84.              To suggest that the Defendant could just have parted company with her solicitors in the midst of such difficult and stressful litigation, whilst struggling with funding difficulties, does not seem to me to be realistic, especially given her state of mental health.

85.              These increases, in my view, do call for explanation, and there has to be an issue about informed (or any) approval by the Defendant of the hourly rate rises imposed by the Claimant.

Conclusions: Timing

86.              I appreciate that the Defendant, other than by complaining, has done little to advance her case, but again one must take into account her state of mind. I can accept that she did not feel able to enter into a battle with her solicitors until forced to do so by finding herself, yet again, in court.

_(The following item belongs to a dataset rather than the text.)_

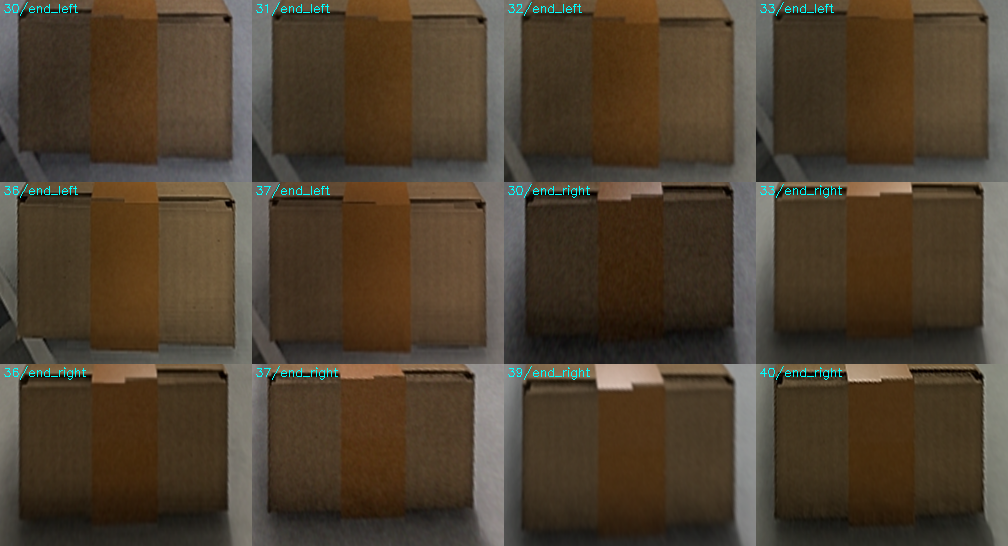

87.              It seems to me in any event that the principle to be derived from Rippon Patel and French LLP v Mowlam is that, if special circumstances are found, the court has a discretion to order detailed assessment. Delay on the client’s part in applying may weigh against the exercise of the court’s discretion in the client’s favour if that delay has given rise to significant prejudice. That is not a real factor in this case.

Summary of Conclusions

88.              It seems to me that a finding of special circumstances is justified in this case by exceptionally large increases in the Claimant’s hourly rates, charged to a client who was already struggling to fund her matrimonial litigation, against a background of quite exceptionally high overall litigation costs.

89.              Having made a finding of special circumstances I shall, as anticipated by DJ Ayers’ order of  26 October 2020, give directions for an assessment. I should make it clear, to that end, that this judgment addresses only the question of special circumstances, based on the evidence I have before me at present. It is not intended to limit the case that either party may choose to advance on assessment.